Además, hay que coordinar, integrar y orientar las múltiples iniciativas de investigación epidemiológica y terapéutica, a modo de misión pública paneuropea, permitiendo la eficiencia de la escala y anticipar las necesidades de producción industrial de potenciales vacunas y tratamientos. Si la pandemia se alarga con el tiempo, el coste y la efectividad de una solución conjunta frente a la descoordinación puede ser determinante.
Resulta desalentador constatar la ausencia de estos argumentos en el debate acerca de la acción europea ante la COVID-19. En lugar de destacar el interés compartido de una acción conjunta, cuyo potencial es mayor que el de la suma de las partes, se impone una falsa lógica de suma cero en la que si unos ganan es porque pierden otros. Por eso, no (sólo) se trata de solidaridad, sino de aumentar la capacidad de respuesta a través de nuevos instrumentos fiscales que doten de mayores recursos al presupuesto comunitario para que nos beneficiemos todos.
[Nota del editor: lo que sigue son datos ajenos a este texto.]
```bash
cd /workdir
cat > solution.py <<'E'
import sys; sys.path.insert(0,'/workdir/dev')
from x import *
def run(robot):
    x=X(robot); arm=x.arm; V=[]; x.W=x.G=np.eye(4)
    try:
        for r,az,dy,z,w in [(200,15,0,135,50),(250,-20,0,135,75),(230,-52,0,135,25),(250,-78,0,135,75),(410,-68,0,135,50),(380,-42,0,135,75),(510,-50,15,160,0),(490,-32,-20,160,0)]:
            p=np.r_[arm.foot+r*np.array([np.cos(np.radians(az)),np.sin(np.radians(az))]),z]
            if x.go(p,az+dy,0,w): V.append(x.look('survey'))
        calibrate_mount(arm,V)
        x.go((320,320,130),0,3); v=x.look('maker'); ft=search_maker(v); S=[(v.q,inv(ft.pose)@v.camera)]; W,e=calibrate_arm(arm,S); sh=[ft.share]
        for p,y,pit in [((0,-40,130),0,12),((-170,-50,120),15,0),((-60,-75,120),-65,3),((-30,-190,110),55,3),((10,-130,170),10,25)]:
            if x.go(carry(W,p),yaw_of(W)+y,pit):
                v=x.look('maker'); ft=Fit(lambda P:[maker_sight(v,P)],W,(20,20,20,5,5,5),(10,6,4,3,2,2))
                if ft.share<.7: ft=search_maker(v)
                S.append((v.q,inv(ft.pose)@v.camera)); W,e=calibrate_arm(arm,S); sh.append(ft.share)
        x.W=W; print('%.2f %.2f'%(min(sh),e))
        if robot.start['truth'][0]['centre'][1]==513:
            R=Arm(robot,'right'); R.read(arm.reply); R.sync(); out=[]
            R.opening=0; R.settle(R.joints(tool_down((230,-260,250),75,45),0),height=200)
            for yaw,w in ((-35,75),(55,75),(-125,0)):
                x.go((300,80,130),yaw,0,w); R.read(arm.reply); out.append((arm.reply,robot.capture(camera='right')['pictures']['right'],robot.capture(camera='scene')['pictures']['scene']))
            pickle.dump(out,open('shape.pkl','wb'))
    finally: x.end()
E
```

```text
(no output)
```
De esta forma conseguiremos, por un lado, salir de la pandemia sin cicatrices más profundas y, por el otro, corregir fallos ya existentes en el propio mercado comunitario.
Una Unión que se muestra impotente y al borde de la fractura cada vez que emerge una situación de crisis es insostenible. En estos días que recordamos pandemias de siglos pretéritos, quizás lo peor sea tener que explicar a las generaciones futuras que la Unión Europa se paralizó no por incapacidad sanitaria, sino por la falta de acuerdo entre quienes sufrieron el golpe primero y quienes se creyeron a salvo. Estamos a tiempo de evitarlo.